Tom Dumoulin doesn't rule out Grand Tour return in 2022

Dutchman will decide on his season at the Jumbo-Visma training camp in mid-December

Tom Dumoulin on stage one of the Tour de Suisse 2021
(Image credit: Tim de Waele/Getty Images)

Tom Dumoulin has made it clear that he is open to a Grand Tour return in 2022, but explained that he needs to be fully fit to match his ambition and competitiveness of winning every race he participates in.

The Dutchman will go to Girona with his Jumbo-Visma team in mid-December ahead of their first training camp before the 2022 season. Dumoulin highlighted that he will discuss the plans for his upcoming season at the Spanish camp with team leaders and coaches, refusing to rule out participation in a Grand Tour. 

>>> Tom Dumoulin runs rapid 10k in hometown of Maastricht

Dumoulin told Dutch magazine Helden: "I became a cyclist to get the most out of myself. I still think that trying to get results is the best thing there is. It doesn't make me happy if I just have to ride ahead of others. Then I can be a great value to the team at 95 per cent of my ability.

"But performing well at 95 per cent doesn't match my level of ambition - I want to go for that 100 per cent. I want to ride and of course I want to win. In which races? We'll see in December. But I certainly don't rule out Grand Tours. I continue to find that very challenging and I know that I can be very good at that.”

Dumoulin last competed in a Grand Tour in 2020 at the Vuelta a España, which he abandoned after a week following a seventh-place finish at the Tour de France just a month prior. The Dutch rider then struggled during his preparations for the 2021 season, ultimately leading him to take an extended break from competitive cycling at the beginning of the year. 

He explained that he faced difficult moments with his love of the sport at that time, choosing to take a break so that his relationship with cycling didn't deteriorate further, while also protecting his own mental health.

Dumoulin said: “After a month of rest I was still not fit. I was so tired that I started preparing for the new year. Then you keep cycling in the hope that it will get better on its own. However, it only got worse.

“In January I couldn't even last two hours on the bike. I felt sick and miserable for the rest of the day after such a trip. I lay on the couch for hours. My body had completely pulled on the brakes at that point. When you feel so weak, you lose the total joy of cycling. I even started to hate it. I had no choice but to cut the knot and quit myself in January. I couldn't go on like this."

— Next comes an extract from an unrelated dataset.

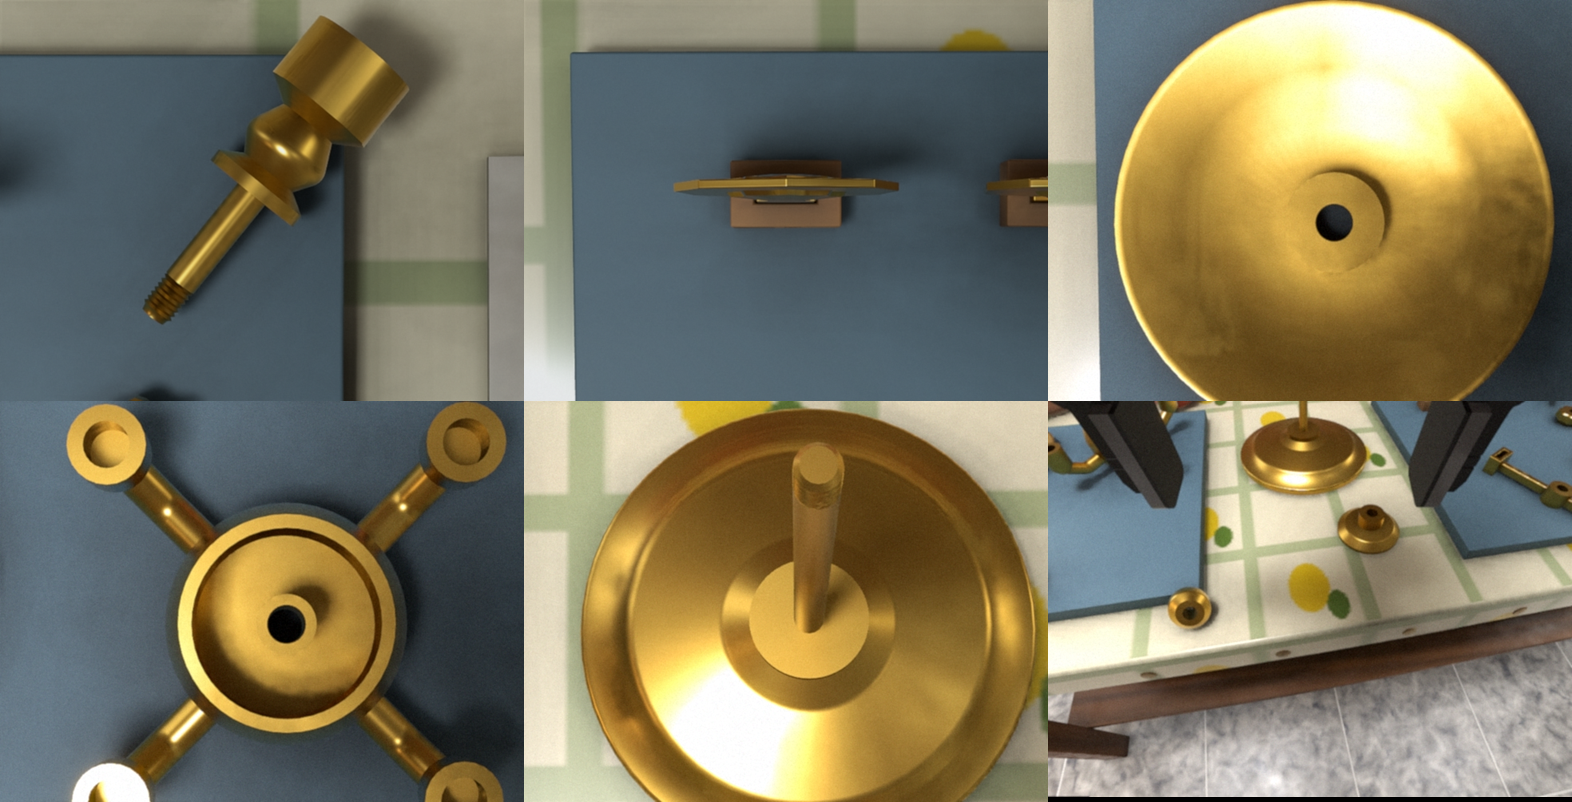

During this period, Dumoulin feels like he managed to regain control of his life, realising that he had grown tired of people telling him what was best for his career. While he understands that sponsor obligations and interviews are the nature of the beast of becoming an elite-level cyclist, the 31-year-old also recognises that he had little say over what he actually did.

Dumoulin continued, saying: "I needed that period of time to find out that this was bothering me.

"All the people around me want to get the most out of me. That's not wrong, because that's what I want. They just want to achieve that goal by creating a whole environment around me, with the best experts in all areas who determine what is best for me. Everyone wants to contribute with the best will in the world to make me better. 

"Hardly anyone thought about what and how I actually wanted it. Choices were made for me almost continuously, so that I could no longer indicate which direction I thought best. That often felt very oppressive.”